I decided to use a DC gearmotor controlled by an Arduino and potentiometer for the speed. I did a quick test of this with a Leonardo and a DRV8835 Dual Motor Driver Shield for Arduino. It worked fine for controlling the speed of the motor, but I didn’t really want to use the shield, so I used a DRV8835 Dual Motor Driver Carrier I had on hand. (Since I’m only using one DC motor, I probably could have used a DRV8838 Single Brushed DC Motor Driver Carrier.)

Pololu has an easy-to-use Arduino library for the DRV8835 Dual Motor Driver Shield which worked fine for the shield, but doesn’t (I mean didn’t) work with the DRV8835 Dual Motor Driver Carrier. I ended up hacking the library a bit to make it work. All was well until I added a servo. Since the Arduino library for the shield is hard-coded to use pins 7, 8, 9 and 10 there’s an issue because the default Arduino servo library disables PWM control on pins 9 and 10. I then changed the library to not use pins 9 and 10, but that still didn’t quite work… Seems that the servo library and the motor control library both need to use timers, so there’s some weirdness there…

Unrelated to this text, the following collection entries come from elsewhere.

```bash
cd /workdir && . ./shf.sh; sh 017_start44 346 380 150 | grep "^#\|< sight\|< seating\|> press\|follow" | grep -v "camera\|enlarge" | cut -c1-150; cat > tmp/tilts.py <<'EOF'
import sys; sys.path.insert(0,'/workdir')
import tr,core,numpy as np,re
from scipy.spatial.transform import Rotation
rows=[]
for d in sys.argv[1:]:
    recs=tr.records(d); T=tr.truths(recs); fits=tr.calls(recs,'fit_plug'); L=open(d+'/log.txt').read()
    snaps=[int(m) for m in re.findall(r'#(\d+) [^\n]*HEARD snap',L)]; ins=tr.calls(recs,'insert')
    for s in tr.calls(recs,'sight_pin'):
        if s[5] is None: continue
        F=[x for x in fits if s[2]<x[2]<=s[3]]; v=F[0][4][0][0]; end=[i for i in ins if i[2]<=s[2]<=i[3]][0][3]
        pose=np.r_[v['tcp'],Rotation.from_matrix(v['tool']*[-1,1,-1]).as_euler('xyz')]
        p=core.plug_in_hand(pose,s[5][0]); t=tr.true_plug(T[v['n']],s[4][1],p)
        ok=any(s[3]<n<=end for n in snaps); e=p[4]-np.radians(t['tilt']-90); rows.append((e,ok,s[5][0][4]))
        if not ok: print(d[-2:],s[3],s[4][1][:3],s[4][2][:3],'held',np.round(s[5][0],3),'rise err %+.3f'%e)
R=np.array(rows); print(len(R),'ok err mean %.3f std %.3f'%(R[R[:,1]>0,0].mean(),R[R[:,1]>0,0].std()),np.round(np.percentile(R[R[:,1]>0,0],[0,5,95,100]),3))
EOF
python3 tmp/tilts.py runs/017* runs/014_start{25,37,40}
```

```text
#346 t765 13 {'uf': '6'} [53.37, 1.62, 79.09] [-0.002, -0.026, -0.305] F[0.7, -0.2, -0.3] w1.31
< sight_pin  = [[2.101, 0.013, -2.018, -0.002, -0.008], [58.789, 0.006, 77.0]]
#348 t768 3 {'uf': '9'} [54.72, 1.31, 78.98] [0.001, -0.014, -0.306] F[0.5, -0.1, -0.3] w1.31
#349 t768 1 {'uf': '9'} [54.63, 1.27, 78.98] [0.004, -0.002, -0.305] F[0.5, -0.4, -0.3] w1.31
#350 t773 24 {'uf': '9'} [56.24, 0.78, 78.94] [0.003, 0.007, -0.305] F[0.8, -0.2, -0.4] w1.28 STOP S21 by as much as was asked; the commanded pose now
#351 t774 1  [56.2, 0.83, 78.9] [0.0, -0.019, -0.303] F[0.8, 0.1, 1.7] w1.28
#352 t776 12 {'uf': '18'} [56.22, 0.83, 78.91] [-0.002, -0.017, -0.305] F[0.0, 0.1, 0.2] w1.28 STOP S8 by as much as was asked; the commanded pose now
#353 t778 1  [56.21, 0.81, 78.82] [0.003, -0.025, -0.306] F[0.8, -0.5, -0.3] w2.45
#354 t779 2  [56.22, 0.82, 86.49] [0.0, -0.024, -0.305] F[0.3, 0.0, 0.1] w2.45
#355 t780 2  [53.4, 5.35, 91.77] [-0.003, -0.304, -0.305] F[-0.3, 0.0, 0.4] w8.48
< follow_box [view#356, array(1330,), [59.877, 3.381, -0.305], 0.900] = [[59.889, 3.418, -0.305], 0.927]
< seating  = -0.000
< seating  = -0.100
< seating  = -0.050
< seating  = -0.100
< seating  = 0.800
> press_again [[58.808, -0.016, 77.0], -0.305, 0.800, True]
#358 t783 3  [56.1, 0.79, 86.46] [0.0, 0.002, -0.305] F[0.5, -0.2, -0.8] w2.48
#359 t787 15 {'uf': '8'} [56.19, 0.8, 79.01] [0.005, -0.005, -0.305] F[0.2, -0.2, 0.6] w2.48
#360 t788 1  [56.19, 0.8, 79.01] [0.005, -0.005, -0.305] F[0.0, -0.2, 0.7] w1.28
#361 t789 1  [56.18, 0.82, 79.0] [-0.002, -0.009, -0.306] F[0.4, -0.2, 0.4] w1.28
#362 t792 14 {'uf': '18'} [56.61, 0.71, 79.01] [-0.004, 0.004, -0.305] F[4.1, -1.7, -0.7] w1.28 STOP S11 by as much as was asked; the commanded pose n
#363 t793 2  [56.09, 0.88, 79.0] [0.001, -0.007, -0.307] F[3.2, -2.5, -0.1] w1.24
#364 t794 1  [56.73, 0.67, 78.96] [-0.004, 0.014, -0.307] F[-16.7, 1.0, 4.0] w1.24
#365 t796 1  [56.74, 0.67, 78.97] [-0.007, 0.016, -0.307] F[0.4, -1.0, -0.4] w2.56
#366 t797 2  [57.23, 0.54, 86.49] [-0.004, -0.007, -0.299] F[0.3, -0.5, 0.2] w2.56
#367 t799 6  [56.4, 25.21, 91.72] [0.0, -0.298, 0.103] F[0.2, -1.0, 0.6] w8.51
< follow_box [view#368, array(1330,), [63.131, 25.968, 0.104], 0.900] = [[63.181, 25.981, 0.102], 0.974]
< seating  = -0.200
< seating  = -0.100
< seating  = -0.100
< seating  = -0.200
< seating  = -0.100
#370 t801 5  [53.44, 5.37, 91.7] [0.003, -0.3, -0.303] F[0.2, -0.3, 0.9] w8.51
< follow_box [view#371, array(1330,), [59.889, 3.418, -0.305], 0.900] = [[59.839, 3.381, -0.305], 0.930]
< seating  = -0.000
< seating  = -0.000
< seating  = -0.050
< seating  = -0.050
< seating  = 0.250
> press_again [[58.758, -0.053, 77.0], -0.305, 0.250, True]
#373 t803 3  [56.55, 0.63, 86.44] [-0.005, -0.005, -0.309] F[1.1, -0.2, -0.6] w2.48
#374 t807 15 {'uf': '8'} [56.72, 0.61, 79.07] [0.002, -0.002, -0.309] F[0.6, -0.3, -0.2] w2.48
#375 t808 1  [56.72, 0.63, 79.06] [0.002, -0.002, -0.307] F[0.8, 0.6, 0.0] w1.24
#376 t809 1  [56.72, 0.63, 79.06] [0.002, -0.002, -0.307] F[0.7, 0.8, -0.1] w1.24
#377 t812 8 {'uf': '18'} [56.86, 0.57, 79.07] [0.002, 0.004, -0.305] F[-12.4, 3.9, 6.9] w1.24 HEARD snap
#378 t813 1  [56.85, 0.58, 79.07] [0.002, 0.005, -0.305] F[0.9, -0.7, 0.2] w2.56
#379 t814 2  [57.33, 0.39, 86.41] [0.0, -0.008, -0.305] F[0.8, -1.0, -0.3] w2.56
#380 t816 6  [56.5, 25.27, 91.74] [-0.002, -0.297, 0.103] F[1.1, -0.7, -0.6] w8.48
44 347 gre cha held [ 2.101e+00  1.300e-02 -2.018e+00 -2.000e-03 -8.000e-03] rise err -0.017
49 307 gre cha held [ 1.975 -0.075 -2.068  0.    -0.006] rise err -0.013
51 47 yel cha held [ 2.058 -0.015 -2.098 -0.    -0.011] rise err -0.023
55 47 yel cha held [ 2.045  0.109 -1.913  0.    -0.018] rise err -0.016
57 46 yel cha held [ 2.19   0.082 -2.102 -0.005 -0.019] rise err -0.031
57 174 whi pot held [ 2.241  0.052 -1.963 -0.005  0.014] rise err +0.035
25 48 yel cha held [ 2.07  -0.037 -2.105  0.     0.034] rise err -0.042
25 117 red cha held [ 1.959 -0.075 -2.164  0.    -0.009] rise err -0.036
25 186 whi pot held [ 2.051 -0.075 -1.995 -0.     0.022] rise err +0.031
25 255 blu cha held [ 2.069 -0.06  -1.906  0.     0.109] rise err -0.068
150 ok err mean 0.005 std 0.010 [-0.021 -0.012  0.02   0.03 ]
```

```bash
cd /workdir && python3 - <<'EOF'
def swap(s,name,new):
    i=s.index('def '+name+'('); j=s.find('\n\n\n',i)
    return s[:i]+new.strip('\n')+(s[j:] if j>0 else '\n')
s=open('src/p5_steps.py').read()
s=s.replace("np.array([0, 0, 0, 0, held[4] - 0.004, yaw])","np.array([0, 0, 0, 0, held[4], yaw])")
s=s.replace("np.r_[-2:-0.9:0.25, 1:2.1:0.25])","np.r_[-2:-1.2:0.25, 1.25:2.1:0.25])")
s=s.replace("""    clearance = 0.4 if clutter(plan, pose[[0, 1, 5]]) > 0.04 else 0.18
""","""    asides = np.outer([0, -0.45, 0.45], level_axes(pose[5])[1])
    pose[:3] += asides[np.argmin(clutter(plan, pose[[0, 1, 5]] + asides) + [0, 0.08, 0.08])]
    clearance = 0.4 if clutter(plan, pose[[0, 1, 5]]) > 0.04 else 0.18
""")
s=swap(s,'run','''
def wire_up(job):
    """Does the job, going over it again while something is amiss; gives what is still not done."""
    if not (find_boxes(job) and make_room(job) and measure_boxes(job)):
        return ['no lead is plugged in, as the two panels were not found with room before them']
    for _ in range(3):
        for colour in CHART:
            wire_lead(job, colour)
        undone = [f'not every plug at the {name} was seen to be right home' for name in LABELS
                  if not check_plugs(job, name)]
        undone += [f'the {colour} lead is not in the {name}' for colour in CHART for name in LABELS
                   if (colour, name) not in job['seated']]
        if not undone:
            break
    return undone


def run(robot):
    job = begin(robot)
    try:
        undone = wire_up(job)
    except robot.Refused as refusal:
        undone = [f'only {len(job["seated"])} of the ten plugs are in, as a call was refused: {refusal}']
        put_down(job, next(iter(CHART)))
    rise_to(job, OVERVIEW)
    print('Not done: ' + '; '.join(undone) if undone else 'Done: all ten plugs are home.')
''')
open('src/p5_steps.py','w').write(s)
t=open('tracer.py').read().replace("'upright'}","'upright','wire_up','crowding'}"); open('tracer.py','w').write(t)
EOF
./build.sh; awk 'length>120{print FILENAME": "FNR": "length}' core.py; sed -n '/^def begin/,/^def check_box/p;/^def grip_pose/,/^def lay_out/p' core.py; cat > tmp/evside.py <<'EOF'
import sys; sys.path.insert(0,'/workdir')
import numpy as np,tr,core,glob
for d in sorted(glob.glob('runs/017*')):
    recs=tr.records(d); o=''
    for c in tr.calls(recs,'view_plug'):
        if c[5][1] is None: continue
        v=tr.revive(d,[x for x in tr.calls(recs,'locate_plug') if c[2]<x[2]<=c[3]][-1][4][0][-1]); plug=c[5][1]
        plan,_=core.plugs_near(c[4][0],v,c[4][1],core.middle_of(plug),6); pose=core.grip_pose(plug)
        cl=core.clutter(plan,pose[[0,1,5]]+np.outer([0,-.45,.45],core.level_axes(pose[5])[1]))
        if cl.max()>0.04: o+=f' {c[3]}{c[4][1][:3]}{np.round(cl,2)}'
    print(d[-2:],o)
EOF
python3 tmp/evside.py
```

I ended up digging through the forums and eventually found some useful posts and a link to ServoTimer2.zip. (It’s worth noting that there are a number of ServoTimer2 libraries, but I tried this one and it worked.)

Once I had the ServoTimer2 library in place, getting it to work with the my hacked ‘DRV8835DualDriver’ library was simple. (I’m saying “simple” but it took a few hours of screwing around with things that should have worked but didn’t) If I had used one of the Arduino Megas I had lying around, I probably could have avoided some of the issues the Servo library causes.

Alright, well… electronics seem good! Next step is to build things, and get the turntable portion constructed to test if the DC gearbox will work out. I think it will, as it’s got plenty of torque, and there shouldn’t be much resistance.